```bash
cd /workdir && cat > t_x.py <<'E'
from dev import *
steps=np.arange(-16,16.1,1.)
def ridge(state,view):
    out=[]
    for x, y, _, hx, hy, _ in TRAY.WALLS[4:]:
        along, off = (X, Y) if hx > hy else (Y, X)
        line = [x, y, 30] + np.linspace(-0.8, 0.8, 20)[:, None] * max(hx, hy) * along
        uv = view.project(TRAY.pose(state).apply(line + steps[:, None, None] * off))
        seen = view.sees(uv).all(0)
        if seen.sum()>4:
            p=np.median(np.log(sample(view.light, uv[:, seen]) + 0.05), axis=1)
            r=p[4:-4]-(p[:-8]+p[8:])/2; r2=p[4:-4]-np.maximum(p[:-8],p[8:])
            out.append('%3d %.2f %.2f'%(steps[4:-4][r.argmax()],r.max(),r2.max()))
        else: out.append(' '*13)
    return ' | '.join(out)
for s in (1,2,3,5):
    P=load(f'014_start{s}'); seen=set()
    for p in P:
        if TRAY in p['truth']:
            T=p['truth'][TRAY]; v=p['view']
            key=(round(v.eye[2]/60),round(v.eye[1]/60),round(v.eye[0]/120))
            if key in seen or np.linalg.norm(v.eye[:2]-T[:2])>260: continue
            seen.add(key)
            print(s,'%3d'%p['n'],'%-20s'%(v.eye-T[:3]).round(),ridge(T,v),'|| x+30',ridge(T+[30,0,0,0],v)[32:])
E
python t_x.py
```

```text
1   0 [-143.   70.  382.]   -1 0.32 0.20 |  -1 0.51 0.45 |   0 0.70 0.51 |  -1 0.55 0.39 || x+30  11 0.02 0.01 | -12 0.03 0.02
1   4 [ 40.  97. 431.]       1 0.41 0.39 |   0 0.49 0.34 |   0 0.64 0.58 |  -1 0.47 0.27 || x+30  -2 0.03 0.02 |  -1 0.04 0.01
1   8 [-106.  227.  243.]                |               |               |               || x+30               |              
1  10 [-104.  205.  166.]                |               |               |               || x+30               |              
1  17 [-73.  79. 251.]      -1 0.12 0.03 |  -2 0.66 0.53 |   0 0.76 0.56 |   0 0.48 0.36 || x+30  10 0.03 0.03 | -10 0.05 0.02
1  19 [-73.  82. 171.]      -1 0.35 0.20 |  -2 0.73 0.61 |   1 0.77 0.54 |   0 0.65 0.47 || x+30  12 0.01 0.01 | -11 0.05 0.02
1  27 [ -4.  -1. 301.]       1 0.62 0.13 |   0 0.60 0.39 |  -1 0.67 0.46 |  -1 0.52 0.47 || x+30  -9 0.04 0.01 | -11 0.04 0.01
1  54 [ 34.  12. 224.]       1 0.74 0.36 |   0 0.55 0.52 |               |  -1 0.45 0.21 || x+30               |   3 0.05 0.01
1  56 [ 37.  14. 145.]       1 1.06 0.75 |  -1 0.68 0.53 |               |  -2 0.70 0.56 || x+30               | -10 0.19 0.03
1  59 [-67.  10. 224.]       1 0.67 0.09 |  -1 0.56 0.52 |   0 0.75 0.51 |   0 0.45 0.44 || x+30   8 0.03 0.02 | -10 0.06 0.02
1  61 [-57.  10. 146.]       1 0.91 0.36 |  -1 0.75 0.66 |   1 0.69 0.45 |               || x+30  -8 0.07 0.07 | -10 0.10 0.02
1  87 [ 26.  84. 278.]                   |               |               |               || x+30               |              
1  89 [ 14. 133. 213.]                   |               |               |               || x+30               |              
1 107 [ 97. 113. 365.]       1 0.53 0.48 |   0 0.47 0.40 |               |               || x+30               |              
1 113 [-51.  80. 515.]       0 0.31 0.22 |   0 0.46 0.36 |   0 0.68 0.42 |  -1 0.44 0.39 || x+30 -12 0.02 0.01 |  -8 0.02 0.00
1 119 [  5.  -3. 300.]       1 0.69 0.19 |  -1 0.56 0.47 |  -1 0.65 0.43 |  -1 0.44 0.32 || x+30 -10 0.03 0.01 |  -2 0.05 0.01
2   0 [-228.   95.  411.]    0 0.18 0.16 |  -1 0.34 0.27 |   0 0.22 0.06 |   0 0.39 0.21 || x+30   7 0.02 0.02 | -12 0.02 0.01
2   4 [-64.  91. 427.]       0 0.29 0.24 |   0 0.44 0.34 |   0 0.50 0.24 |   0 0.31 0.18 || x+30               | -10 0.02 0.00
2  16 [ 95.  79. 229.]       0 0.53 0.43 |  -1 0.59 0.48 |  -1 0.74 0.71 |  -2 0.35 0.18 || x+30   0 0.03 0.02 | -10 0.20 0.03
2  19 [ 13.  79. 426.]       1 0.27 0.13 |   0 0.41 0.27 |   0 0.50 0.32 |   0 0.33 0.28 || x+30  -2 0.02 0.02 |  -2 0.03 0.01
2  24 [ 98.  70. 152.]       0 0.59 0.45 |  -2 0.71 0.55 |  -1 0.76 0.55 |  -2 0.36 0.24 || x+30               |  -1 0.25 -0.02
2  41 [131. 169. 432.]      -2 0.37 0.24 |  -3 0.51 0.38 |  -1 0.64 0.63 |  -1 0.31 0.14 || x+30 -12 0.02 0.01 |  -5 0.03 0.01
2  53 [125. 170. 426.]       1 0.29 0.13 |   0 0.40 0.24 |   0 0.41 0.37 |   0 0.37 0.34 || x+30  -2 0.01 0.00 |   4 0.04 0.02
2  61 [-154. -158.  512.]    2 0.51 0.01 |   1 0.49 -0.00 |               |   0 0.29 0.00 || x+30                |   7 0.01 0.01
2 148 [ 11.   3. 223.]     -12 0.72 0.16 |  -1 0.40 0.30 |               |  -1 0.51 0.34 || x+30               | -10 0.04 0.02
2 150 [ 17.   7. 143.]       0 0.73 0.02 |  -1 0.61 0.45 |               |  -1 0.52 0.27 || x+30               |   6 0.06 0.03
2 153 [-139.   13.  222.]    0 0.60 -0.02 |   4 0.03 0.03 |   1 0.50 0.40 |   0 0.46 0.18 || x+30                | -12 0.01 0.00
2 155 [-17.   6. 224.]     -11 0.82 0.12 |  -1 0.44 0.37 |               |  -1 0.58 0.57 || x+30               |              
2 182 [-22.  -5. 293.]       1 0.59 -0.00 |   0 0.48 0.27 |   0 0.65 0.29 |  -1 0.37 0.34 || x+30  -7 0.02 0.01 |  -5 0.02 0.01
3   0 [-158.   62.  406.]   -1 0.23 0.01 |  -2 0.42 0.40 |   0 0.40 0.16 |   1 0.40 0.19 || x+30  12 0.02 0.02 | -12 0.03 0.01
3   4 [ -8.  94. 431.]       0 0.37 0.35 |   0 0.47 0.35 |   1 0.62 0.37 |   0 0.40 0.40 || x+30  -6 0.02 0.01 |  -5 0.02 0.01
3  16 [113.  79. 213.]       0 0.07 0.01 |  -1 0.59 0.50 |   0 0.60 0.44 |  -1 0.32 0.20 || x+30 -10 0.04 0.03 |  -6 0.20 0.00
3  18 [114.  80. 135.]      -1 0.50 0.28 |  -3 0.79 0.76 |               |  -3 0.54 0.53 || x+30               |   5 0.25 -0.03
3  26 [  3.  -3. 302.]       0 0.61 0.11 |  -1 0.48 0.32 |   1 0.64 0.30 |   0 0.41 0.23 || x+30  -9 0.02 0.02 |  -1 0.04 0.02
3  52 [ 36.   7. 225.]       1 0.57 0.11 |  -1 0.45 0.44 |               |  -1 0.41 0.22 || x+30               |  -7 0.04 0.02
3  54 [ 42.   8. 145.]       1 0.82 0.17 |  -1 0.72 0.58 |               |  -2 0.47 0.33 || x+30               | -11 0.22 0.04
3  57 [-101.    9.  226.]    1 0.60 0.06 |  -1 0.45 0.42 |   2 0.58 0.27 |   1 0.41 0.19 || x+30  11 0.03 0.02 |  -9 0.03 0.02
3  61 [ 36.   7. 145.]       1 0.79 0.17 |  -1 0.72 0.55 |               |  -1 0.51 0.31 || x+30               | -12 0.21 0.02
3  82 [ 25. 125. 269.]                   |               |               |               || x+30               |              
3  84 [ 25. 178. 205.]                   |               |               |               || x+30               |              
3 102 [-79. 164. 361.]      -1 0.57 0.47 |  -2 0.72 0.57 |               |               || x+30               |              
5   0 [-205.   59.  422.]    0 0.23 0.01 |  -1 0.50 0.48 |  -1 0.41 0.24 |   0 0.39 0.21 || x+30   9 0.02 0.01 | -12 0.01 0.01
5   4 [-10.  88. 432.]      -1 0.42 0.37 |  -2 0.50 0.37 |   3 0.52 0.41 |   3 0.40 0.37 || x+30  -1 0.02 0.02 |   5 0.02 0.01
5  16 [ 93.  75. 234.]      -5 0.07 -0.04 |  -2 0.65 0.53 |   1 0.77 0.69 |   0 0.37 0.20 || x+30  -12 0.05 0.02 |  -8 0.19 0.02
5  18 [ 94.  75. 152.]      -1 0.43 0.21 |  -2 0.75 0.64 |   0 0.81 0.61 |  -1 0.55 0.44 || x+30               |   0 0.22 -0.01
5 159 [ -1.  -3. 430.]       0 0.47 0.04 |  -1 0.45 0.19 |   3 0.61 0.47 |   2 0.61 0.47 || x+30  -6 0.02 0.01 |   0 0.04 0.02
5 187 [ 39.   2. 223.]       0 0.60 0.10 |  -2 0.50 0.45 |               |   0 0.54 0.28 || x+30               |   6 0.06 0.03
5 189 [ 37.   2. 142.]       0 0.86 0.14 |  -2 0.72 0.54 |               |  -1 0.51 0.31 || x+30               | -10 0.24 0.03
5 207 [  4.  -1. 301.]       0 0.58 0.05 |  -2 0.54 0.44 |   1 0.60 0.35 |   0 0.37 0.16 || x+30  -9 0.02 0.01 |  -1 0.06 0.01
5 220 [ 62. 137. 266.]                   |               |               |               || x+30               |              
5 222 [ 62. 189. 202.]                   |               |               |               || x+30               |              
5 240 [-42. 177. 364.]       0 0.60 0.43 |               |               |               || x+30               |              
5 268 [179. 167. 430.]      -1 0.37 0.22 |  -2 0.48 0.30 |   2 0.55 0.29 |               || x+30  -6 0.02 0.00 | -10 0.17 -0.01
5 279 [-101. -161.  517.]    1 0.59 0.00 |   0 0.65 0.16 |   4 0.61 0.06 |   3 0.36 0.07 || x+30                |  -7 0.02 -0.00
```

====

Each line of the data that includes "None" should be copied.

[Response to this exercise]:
        line = [x, y, 30] + np.linspace(-0.8, 0.8, 20)[:, None] * max(hx, hy) * along
        uv = view.project(TRAY.pose(state).apply(line + steps[:, None, None] * off))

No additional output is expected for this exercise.